Unfortunately, however, while Christus qualified for reclassification in FY 1999 and FY 2001, Christus has not met the strict requirements of the reclassification criteria for FY 2002 and FY 2003. The Medicare Geographic Reclassification Review Board requires that a hospital’s wage index be at least 82 percent of the closest MSA. While other MSAs surround Lamar County, Dallas is the closest and Christus’ average hourly wage is only 81 percent of hospitals in the Dallas MSA. However, Christus’ average hourly rate is 91 percent of hospitals in the Sherman-Denison MSA.
The wage index disparity means that Christus St. Joseph’s is receiving over $7 million less in Medicare reimbursements than similar hospitals would in a nearby urban MSA. Recently, Christus St. Joseph’s announced that it is losing between $1 million and $1.5 million a month, closing one of its two locations, and laying off over 200 employees. Unless it is reclassified this year, it will have to terminate the state-of-the-art heart center and will likely close altogether.
Christus St. Joseph’s CEO recently told me that even with the cutbacks and layoffs, that it will continue to lose money – and all the while it is operating at full capacity and having to turn away patients for a lack of beds. That is just not right.
Even more striking is that the Medicare Geographic Reclassification Review Board has already decided to reclassify Christus St. Joseph’s as of October 1, 2003. However, given the amount of money the hospital is losing every month – there is a good possibility that Christus – at least in its current form – may not last that long.

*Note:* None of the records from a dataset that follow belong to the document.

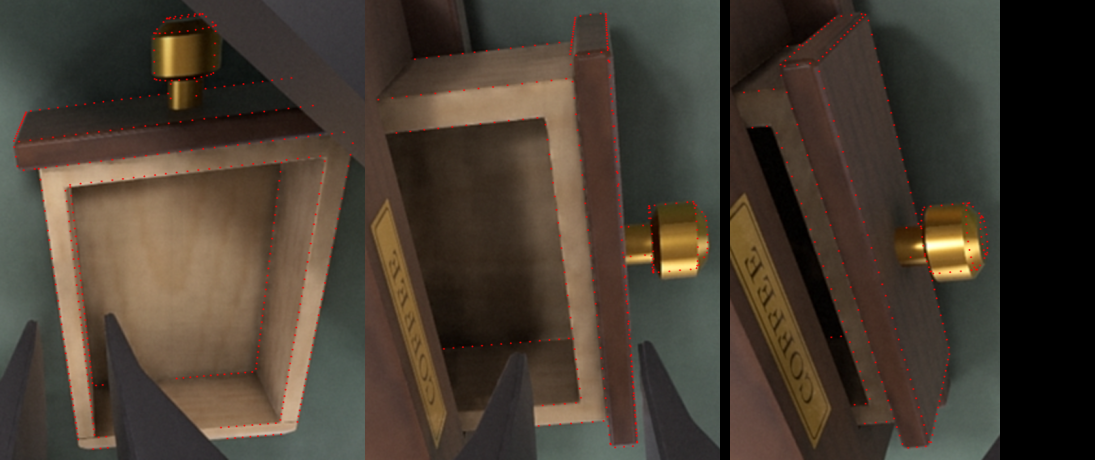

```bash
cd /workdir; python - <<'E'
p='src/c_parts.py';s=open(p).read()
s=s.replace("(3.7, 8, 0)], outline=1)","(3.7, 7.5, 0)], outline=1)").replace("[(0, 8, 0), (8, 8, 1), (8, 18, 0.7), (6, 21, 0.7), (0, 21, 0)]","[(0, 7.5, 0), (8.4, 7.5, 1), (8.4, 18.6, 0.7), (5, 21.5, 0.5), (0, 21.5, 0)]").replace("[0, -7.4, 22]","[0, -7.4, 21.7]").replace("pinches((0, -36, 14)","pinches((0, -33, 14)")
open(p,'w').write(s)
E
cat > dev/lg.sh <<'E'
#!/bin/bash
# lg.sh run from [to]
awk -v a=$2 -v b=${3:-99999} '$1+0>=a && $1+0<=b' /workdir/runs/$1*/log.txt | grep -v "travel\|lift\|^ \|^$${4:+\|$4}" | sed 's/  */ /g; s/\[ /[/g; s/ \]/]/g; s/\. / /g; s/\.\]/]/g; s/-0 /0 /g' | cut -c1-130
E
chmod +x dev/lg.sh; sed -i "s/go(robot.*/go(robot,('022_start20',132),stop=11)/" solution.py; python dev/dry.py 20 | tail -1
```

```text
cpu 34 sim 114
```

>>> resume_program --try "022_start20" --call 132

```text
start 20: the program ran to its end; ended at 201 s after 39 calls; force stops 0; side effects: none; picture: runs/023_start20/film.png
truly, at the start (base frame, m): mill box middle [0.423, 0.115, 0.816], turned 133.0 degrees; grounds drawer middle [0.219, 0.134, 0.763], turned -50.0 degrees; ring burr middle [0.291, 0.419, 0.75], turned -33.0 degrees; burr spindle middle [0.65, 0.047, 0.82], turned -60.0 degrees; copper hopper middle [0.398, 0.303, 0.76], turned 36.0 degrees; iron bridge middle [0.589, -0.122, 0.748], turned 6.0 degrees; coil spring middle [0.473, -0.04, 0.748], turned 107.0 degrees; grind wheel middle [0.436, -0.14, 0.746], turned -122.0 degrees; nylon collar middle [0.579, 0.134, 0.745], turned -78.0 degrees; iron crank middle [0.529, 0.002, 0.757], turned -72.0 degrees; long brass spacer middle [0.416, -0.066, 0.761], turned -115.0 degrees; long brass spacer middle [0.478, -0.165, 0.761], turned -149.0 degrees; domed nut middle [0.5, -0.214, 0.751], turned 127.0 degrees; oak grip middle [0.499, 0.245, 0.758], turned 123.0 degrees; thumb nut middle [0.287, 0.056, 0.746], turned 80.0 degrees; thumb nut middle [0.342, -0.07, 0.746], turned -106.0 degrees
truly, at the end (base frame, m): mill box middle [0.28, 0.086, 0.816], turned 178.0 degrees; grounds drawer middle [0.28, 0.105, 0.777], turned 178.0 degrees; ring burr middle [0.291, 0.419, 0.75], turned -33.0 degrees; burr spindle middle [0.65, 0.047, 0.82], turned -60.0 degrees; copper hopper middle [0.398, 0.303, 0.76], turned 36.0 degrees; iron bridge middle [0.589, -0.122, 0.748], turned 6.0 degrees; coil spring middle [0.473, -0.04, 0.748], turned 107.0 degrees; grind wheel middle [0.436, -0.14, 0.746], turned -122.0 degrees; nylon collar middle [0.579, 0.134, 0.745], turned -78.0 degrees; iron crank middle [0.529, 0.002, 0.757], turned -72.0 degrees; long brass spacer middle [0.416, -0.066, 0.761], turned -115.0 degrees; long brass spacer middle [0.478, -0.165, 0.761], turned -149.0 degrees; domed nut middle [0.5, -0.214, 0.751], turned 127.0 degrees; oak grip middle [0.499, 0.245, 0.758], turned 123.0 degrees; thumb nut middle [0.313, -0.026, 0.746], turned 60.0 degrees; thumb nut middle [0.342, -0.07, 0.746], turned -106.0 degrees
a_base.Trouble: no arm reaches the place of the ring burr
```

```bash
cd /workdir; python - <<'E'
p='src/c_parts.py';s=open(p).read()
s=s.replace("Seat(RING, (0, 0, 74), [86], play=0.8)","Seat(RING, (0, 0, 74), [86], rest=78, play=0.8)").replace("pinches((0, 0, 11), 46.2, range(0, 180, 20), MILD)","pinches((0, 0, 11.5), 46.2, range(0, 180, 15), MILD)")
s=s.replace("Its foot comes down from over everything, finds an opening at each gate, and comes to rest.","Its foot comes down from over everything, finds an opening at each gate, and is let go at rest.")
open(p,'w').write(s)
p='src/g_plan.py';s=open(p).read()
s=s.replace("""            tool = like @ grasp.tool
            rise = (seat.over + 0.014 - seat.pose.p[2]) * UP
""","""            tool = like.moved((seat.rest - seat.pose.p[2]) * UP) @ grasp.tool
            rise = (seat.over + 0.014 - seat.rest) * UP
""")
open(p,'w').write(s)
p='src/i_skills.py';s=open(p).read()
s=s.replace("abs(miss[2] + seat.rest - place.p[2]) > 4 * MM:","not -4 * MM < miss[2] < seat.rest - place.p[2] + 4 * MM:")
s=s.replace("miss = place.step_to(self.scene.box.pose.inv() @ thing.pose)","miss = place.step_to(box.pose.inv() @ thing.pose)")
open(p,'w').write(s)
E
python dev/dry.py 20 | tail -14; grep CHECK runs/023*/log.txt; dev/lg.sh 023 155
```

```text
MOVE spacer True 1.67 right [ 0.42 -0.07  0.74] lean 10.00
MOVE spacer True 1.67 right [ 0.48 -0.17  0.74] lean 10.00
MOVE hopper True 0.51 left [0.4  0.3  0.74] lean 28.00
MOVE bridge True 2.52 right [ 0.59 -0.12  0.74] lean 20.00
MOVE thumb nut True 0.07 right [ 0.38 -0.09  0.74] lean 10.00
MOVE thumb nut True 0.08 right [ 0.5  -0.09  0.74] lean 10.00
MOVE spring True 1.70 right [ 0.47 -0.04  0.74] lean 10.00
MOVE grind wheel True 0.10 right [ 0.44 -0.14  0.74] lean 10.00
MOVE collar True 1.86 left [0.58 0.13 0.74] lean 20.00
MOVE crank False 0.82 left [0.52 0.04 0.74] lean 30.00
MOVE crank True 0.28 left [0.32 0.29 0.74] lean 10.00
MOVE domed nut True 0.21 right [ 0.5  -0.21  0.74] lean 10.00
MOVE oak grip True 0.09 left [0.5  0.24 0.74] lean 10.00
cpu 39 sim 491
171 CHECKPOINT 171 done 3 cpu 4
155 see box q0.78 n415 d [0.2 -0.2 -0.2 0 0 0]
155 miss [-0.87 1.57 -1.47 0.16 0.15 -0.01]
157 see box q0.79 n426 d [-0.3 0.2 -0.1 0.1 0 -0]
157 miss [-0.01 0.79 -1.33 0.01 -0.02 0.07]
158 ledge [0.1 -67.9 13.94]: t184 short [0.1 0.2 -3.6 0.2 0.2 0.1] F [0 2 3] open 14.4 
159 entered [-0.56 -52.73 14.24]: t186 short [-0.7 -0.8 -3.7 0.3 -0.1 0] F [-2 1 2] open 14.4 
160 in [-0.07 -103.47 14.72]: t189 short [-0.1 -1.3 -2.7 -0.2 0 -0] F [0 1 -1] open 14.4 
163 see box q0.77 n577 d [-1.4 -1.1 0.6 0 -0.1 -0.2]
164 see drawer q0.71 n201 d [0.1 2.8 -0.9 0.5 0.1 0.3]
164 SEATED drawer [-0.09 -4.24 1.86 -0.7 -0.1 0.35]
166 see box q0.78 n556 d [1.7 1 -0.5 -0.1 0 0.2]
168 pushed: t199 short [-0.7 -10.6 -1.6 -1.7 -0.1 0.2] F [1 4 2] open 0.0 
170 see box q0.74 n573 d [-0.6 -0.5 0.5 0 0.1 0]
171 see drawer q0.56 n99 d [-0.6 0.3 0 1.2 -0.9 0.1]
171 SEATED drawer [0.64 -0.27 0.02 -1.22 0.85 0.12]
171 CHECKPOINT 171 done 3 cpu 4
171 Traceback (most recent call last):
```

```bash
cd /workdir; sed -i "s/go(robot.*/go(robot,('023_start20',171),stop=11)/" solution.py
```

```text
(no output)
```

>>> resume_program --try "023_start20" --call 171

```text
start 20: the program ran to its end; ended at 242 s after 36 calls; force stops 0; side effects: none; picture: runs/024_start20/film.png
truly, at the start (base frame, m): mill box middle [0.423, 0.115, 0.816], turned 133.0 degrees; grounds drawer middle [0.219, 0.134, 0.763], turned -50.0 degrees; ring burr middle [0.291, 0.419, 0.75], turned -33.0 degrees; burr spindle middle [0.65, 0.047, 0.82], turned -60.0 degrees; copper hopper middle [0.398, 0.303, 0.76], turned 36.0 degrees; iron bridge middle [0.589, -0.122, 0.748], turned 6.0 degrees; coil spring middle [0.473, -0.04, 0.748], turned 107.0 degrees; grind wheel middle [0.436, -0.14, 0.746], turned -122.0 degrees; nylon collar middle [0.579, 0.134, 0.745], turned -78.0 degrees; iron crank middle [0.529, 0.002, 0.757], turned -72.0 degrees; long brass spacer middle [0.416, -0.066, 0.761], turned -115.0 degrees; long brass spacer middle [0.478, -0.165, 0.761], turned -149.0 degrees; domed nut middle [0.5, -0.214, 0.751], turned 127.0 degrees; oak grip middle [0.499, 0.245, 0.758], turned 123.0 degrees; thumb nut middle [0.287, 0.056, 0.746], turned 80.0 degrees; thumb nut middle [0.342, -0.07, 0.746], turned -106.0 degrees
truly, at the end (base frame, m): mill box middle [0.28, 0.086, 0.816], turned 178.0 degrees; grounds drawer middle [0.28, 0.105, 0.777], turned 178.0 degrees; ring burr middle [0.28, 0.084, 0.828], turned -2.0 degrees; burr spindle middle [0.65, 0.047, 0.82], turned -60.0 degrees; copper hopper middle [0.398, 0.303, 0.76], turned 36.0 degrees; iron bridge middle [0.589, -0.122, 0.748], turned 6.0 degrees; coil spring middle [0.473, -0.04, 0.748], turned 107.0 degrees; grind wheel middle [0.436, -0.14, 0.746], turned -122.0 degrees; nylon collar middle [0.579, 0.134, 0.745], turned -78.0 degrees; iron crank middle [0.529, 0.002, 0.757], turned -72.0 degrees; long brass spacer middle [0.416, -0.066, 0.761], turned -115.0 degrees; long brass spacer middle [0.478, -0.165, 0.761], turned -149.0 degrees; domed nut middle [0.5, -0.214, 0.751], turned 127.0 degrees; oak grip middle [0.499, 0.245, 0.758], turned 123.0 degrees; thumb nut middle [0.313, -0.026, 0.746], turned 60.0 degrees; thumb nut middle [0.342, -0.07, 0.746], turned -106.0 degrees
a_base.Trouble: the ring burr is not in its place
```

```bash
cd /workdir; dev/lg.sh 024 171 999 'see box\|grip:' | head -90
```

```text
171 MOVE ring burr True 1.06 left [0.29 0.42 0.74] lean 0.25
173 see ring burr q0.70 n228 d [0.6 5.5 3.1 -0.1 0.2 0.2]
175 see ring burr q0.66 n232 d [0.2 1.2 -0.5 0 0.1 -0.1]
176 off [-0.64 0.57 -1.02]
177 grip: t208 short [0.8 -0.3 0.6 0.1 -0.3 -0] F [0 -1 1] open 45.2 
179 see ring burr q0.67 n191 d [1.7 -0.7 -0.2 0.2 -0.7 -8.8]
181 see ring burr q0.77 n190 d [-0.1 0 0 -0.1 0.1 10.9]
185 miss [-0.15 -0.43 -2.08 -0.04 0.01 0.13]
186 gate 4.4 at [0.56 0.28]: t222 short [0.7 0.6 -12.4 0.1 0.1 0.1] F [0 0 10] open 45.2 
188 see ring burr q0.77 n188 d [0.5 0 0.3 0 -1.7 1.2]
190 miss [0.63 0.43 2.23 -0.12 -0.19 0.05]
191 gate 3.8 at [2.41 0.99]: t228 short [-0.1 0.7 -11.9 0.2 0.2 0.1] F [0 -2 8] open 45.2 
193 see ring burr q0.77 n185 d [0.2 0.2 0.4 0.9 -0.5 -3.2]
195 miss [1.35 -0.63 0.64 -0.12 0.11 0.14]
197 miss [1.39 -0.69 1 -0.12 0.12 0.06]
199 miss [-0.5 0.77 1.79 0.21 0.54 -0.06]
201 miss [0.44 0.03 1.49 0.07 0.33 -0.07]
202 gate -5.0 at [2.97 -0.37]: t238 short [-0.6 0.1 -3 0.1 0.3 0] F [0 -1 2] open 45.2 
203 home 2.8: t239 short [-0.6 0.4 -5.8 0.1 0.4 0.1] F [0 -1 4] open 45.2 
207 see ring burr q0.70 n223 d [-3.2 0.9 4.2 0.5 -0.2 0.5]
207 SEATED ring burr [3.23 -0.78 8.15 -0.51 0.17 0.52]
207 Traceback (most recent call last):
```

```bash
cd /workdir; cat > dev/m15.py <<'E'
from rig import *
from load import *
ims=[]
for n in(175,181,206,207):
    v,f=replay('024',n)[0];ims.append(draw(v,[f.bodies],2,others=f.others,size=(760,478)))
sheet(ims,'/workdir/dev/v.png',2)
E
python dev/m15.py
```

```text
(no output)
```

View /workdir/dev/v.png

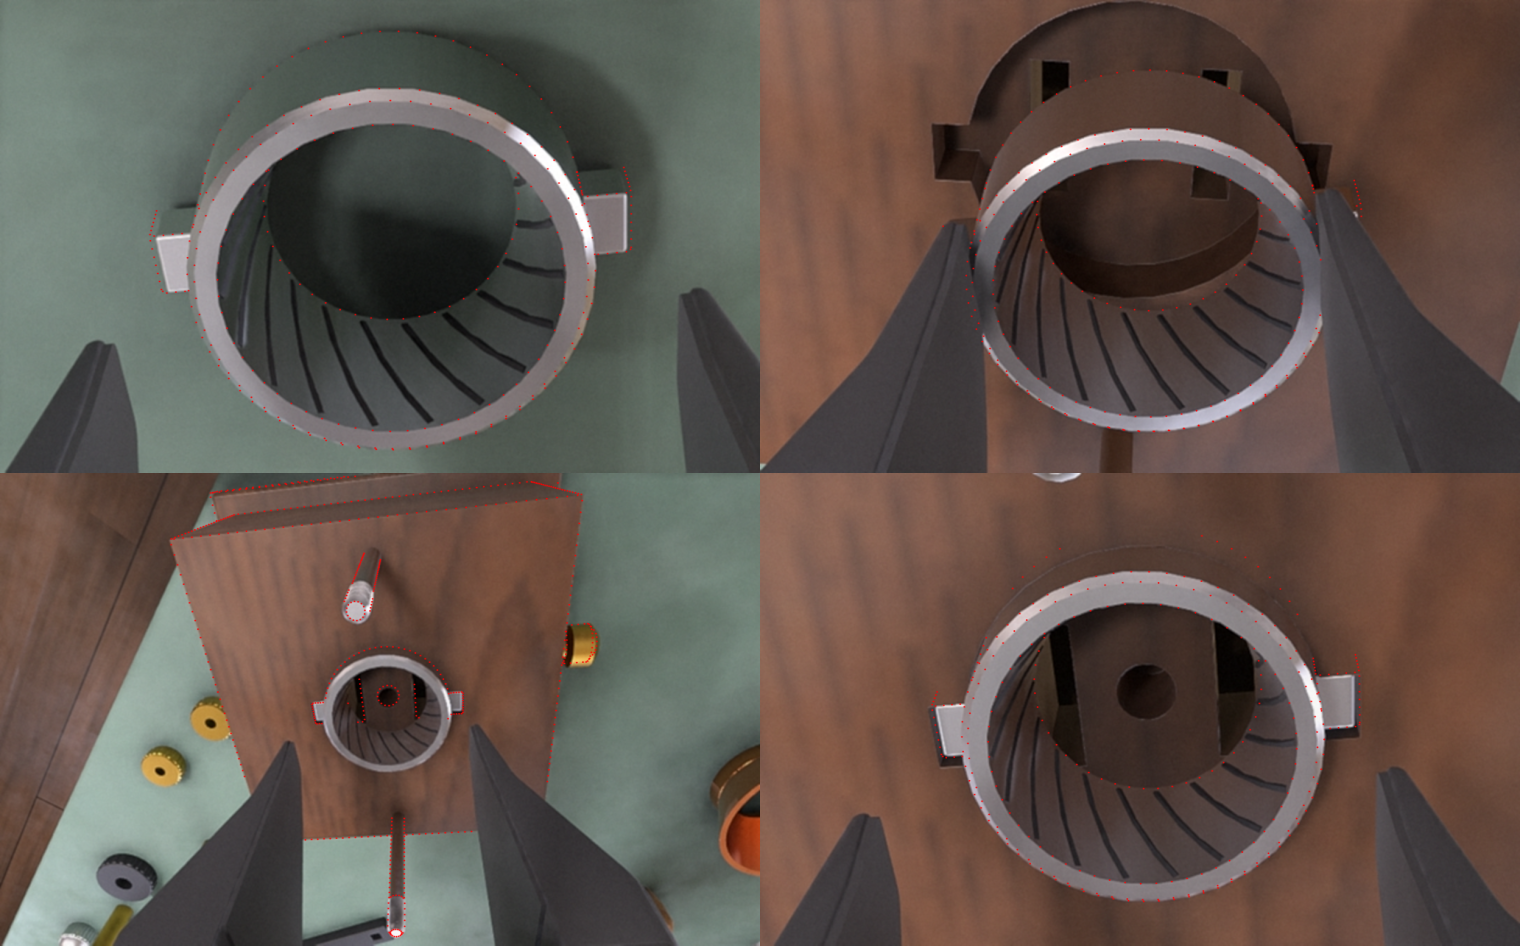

One potential problem with the wage index may be the use of MSAs in determining which wage index level is used to compensate individual hospitals. In fact, in a December 27, 2000, Federal Register announcement the Office of Management and Budget (OMB) cautioned that, “MSA definitions should not be used to develop and implement Federal, state, and local non-statistical programs and policies without full consideration of the effects of using these definitions for such purposes.” Further, OMB stated that MSAs “ may or may not be suitable for use in program funding formulas. Programs that base funding levels or eligibility on whether a county is included in a MSA may not accurately address issues or problems faced by local populations, organizations, institutions, or government units.”
In addition, since the reclassification process must be done on a case-by-case basis, it can be a time-consuming and costly effort for the small, rural hospitals that are affected by the wage index inequity.
The problems with the wage index are not unique to my rural, Northeast Texas district. In fact, there are 195 cosponsors of H.R 1609, legislation introduced by Congressman Phil English which would eliminate the wage index disparity across the country.
In addition, individual Members of Congress have sought to help out hospitals in their districts. The most recent example was the addition of the wage index reclassification provisions to the FY 2002 Supplemental Appropriations bill to help specific counties in New York and Pennsylvania.
While I will continue to help Christus St. Joseph’s – and other hospitals in my district that seek geographic reclassification – I hope that Congress will seek to find a long-term solution to this inequity. Health care providers who treat Medicare patients must be adequately compensated for their costs. And rural areas must not be discriminated against by the use of an unfair, inaccurate formula.
Again, thank you for the opportunity to testify here today. I appreciate your interest in this important issue.